AN ESCALATING strike sweeping through Colombia, led by teachers and other state employees, saw at least half a million workers striking and marching on Monday and Tuesday this week.

Citizens in the Pacific Choco province have engaged in an all-out civic strike since Wednesday last week, against the national government’s broken promise to alleviate rampant state neglect, poverty, violence and corruption.

An estimated 70,000 workers marched in Choco on Tuesday, while the capital, Bogota, has filled up with tens of thousands of striking primary and secondary school teachers. The teachers have been on strike since last week to demand more pay and an increased investment in education.

In other major cities, teachers also massively took to the streets, causing a partial shut-down of traffic, not just in Bogota, but also in Medellin and Cali.
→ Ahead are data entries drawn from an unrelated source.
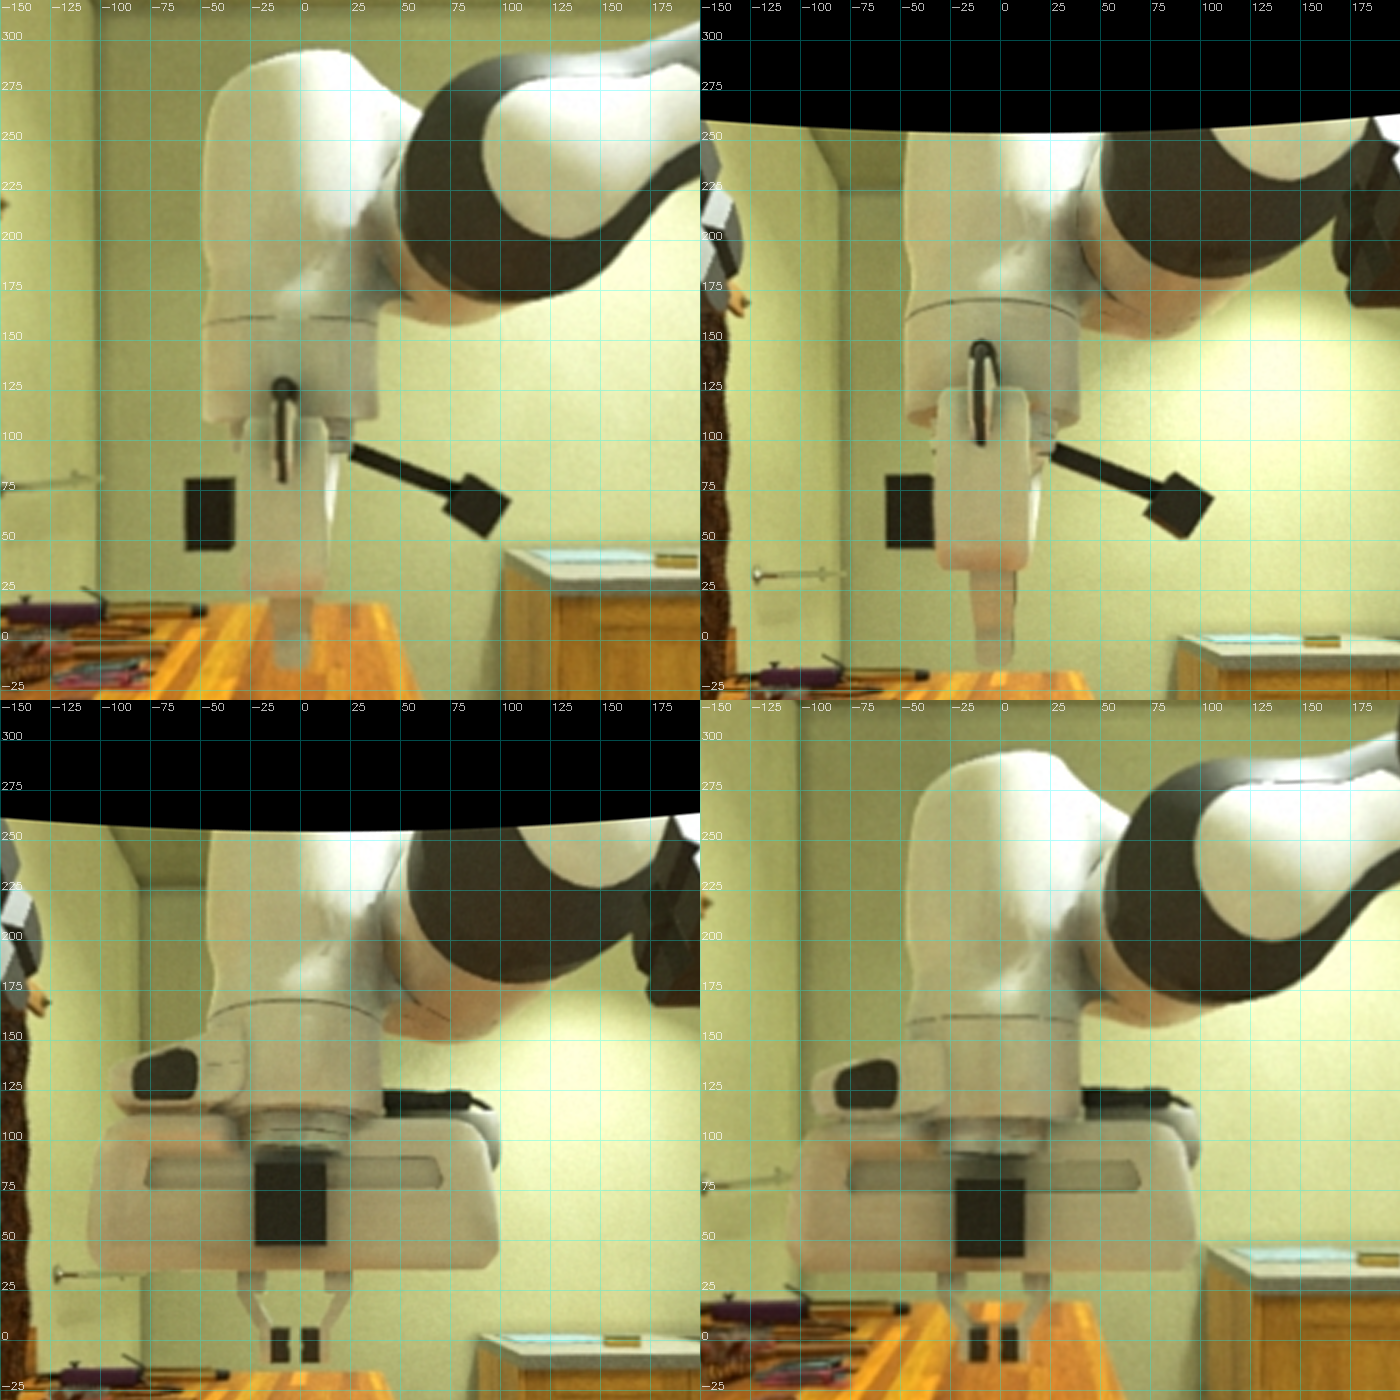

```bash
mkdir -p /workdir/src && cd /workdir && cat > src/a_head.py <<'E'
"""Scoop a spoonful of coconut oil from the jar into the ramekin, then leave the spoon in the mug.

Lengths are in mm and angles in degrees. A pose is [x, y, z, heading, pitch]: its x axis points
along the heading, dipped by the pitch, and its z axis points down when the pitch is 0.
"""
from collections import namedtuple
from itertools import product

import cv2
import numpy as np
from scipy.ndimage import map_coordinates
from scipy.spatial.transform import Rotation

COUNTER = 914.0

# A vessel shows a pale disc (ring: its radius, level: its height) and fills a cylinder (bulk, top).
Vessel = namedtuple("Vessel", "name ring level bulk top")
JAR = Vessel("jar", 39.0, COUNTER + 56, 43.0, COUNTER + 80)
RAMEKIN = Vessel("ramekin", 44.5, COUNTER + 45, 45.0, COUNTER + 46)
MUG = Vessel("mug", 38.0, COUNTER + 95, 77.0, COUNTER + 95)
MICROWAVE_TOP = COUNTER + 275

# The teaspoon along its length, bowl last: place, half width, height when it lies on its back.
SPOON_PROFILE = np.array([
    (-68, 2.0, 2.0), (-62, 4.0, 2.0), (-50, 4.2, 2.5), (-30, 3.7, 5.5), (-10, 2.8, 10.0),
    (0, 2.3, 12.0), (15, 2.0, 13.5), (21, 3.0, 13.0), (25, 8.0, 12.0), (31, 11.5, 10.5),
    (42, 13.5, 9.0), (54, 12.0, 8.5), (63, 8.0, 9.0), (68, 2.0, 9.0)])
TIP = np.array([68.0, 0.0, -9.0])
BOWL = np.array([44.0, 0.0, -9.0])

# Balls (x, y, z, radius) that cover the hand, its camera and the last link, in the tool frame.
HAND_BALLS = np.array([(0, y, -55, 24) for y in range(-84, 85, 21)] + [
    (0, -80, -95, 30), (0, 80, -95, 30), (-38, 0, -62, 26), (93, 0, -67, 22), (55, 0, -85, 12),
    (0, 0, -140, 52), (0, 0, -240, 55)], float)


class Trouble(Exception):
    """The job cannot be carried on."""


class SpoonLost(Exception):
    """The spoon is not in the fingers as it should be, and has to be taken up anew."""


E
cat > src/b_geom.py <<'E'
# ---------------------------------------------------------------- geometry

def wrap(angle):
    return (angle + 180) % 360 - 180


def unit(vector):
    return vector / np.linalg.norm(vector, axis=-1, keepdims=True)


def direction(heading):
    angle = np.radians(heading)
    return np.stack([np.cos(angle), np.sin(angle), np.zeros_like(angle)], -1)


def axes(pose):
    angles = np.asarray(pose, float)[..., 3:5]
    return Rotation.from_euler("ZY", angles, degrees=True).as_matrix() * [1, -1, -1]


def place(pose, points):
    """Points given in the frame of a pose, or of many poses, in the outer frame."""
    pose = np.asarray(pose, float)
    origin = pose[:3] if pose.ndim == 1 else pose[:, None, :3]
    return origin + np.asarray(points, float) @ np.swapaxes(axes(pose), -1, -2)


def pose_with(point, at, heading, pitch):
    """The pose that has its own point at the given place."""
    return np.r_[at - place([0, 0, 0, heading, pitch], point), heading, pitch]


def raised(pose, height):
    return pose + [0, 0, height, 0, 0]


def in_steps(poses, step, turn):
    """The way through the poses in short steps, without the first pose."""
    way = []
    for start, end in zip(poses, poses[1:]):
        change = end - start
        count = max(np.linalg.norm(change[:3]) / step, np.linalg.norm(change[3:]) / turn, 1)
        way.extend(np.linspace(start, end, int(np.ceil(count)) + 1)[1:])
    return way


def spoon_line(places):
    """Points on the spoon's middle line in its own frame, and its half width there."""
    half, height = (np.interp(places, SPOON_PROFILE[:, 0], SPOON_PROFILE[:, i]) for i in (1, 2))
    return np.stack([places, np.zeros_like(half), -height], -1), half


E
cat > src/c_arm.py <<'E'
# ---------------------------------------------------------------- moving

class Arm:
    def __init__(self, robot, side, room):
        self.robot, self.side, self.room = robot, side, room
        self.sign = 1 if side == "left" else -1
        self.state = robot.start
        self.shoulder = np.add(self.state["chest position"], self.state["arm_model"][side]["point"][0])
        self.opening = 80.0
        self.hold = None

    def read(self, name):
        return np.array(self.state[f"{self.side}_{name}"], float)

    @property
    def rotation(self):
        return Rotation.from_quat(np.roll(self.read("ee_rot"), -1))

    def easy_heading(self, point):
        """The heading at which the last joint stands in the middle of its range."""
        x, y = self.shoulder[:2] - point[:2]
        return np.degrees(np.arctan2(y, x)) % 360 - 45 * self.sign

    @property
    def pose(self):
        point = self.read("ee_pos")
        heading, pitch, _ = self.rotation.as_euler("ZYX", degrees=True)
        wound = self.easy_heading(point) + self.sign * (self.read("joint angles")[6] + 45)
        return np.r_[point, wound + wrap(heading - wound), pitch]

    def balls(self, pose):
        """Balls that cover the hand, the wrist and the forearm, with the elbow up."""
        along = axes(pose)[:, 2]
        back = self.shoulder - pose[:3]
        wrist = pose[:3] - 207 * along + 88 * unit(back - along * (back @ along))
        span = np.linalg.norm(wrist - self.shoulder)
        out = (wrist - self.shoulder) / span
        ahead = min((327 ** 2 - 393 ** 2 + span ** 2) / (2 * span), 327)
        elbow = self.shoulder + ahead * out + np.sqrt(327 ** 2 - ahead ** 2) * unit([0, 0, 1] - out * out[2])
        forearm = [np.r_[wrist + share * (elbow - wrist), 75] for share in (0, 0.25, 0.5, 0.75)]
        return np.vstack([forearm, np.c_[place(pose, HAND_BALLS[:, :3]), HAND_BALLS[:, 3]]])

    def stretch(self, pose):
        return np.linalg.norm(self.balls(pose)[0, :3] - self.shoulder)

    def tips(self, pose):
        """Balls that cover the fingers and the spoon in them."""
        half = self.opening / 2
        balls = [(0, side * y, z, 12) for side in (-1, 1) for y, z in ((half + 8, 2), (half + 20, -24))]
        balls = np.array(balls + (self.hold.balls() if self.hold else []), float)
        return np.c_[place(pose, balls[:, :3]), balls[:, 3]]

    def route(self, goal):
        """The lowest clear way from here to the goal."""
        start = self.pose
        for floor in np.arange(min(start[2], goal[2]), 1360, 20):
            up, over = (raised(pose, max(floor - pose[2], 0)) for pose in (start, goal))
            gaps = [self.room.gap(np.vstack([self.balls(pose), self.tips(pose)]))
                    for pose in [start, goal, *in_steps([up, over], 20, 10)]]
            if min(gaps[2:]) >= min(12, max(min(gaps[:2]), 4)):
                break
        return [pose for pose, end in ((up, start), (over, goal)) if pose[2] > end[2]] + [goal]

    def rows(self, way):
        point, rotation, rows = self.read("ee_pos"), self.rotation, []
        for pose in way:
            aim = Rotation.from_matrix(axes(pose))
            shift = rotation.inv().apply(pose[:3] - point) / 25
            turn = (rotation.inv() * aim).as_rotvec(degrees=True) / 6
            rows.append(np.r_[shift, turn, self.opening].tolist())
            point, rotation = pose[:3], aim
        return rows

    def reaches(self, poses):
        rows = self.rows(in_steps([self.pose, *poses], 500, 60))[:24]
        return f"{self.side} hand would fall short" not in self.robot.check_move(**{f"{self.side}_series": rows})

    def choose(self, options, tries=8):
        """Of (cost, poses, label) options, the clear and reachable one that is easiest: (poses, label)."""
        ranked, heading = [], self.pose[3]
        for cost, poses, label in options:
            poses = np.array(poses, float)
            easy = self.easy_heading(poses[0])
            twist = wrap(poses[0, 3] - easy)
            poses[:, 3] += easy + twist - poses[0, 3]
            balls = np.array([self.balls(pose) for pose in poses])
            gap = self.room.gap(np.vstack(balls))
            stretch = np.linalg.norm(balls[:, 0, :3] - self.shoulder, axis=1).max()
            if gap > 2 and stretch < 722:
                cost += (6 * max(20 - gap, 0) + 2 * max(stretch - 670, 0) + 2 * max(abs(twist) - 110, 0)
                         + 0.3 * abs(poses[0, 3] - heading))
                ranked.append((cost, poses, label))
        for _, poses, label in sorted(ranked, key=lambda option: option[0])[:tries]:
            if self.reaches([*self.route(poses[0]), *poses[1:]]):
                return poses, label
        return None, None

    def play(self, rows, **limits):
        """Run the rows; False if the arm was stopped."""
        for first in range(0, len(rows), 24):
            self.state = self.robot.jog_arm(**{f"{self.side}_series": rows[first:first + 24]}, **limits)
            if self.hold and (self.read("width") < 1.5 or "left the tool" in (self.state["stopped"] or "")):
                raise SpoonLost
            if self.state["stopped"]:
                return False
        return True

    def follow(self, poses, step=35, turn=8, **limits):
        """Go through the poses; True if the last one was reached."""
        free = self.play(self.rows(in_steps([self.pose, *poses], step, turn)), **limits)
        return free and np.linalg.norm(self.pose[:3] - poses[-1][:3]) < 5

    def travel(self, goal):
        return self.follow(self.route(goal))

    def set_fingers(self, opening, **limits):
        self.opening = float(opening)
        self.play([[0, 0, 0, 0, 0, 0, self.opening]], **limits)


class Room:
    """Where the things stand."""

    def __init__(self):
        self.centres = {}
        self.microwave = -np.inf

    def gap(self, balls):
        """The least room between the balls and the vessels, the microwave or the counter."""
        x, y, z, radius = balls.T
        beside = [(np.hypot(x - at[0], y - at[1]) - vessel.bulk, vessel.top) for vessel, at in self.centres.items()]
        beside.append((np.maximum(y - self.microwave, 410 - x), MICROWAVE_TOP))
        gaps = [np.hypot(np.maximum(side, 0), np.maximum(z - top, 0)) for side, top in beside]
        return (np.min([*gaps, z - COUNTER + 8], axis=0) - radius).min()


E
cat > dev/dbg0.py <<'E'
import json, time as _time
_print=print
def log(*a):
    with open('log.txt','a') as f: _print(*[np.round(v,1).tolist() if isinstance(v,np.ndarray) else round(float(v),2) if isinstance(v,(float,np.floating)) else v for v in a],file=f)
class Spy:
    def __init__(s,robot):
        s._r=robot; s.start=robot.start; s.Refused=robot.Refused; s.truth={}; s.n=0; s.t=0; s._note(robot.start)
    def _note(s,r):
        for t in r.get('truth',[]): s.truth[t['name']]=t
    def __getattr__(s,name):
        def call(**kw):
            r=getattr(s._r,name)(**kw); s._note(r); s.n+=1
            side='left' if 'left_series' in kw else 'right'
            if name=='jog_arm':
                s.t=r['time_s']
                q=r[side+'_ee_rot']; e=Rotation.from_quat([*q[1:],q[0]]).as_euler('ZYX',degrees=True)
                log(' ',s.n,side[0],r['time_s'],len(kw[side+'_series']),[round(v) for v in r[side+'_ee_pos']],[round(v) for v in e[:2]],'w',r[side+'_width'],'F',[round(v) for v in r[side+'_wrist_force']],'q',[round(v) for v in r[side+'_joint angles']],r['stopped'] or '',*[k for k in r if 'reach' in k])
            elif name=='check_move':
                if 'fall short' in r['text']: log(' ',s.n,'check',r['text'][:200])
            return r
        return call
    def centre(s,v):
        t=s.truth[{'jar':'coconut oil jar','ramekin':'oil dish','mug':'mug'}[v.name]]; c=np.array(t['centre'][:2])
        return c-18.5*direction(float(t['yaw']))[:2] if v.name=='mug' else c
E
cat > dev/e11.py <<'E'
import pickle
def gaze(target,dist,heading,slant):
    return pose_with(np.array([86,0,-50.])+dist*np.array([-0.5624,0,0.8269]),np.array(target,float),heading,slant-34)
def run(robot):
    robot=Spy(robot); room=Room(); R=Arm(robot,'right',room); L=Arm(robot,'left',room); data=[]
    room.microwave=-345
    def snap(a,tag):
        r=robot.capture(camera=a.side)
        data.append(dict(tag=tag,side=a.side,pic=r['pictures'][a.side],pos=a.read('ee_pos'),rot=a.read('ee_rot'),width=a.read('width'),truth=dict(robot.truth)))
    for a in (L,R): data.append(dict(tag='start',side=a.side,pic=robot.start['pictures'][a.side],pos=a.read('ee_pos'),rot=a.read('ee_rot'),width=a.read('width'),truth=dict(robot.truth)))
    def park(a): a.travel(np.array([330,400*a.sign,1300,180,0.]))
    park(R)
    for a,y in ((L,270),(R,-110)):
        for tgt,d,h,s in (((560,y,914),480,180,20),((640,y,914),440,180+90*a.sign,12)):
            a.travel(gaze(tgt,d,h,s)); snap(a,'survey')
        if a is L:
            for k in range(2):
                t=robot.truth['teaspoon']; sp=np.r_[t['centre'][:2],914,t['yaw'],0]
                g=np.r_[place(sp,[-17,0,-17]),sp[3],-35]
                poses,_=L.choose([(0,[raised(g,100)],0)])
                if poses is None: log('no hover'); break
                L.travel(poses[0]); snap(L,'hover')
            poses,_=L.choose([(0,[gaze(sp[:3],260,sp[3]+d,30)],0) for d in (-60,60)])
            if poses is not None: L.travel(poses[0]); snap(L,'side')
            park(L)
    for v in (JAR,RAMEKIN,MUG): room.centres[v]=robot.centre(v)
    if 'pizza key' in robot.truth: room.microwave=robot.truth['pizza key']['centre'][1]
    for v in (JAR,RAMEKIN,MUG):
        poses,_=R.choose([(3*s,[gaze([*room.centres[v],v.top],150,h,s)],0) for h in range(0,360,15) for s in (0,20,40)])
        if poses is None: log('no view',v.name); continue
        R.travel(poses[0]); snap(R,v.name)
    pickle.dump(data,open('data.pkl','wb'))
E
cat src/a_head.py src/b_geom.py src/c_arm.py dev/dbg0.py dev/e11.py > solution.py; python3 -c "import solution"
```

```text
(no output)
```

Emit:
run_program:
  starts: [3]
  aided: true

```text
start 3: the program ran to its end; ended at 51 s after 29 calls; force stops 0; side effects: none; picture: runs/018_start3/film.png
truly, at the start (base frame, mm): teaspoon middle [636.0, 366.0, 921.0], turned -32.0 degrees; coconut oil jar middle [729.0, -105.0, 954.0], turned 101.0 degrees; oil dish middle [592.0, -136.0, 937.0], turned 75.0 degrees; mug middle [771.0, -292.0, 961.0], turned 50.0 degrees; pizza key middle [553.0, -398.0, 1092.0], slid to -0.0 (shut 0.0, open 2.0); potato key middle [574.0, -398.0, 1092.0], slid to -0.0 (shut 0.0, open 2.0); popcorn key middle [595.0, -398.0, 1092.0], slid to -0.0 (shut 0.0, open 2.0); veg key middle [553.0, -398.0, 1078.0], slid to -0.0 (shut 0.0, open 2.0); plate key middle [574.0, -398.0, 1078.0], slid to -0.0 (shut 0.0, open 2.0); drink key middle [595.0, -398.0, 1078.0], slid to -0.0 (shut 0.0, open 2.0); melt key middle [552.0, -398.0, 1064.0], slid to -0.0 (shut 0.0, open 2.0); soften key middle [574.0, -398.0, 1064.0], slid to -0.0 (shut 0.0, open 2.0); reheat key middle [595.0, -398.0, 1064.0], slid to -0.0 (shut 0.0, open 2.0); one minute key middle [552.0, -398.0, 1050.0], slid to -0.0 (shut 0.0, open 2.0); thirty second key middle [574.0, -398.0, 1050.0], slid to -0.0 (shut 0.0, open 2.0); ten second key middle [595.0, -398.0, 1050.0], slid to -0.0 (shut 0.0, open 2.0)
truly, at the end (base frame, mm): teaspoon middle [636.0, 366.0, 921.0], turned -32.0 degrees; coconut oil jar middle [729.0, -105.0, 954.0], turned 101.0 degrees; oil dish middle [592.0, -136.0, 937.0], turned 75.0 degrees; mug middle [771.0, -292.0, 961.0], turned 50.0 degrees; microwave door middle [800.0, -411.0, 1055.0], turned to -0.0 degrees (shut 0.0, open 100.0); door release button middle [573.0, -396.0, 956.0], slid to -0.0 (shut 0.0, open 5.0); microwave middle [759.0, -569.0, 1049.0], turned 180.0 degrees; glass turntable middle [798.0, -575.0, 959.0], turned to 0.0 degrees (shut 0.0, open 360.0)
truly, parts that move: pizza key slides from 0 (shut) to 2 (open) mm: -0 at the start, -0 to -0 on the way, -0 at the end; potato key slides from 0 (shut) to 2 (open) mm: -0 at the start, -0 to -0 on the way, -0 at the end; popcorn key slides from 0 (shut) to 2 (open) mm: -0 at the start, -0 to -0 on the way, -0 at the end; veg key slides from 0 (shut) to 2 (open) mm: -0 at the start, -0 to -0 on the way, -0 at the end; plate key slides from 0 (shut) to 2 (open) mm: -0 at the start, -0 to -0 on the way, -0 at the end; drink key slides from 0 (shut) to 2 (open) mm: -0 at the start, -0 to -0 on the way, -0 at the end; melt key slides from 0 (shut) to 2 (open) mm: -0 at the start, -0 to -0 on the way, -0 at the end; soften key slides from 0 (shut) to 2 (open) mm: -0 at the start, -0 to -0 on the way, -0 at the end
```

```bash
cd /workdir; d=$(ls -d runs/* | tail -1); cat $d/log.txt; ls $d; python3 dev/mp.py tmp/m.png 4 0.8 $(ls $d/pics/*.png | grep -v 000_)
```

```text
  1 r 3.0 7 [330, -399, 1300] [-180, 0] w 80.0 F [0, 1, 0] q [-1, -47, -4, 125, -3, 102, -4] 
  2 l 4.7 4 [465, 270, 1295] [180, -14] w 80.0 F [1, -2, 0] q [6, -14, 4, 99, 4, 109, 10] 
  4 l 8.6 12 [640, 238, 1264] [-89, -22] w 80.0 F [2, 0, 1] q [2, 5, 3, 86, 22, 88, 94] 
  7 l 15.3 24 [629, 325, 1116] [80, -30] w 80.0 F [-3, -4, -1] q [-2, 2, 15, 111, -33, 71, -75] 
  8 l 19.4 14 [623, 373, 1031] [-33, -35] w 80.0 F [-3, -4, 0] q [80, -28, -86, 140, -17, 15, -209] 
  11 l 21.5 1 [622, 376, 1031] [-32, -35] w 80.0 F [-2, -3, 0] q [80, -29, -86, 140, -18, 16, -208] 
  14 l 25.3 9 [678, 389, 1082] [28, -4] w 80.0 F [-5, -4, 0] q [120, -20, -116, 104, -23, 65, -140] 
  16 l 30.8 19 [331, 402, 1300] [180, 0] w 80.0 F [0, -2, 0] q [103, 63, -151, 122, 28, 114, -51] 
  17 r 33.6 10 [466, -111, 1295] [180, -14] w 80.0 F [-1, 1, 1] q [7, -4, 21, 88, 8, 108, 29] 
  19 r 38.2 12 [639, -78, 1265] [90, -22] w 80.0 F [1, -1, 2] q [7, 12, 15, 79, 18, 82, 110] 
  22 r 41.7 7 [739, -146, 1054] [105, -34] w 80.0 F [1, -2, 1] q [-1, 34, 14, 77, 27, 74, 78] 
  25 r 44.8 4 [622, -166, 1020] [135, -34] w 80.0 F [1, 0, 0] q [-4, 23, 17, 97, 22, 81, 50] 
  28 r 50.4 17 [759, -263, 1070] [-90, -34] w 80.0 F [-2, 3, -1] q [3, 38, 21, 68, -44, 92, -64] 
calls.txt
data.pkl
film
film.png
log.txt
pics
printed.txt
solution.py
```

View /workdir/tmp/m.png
As many as 330,000 teachers have taken to the streets throughout Colombia, in an accumulation of strikes.

Furthermore, workers from various other state entities, such as prison authority INPEC, Colombia’s tax agency DIAN and the national judicial workers union ASONAL, are also striking and marching in Bogota. More than half a million people demonstrated on Monday, demanding wage and work condition improvements.

The president of Colombia’s largest union, CUT, Luis Alejandro Pedraza, told Caracol Radio on Monday: ‘The general unemployment of Colombian teachers and state workers is due to the failure of the Government to invest in each of these sectors… We believe that tomorrow will paralyse some 500,000 to 600,000 people. Delegations from all over the country will come to the capital,’ Pedraza said on Monday.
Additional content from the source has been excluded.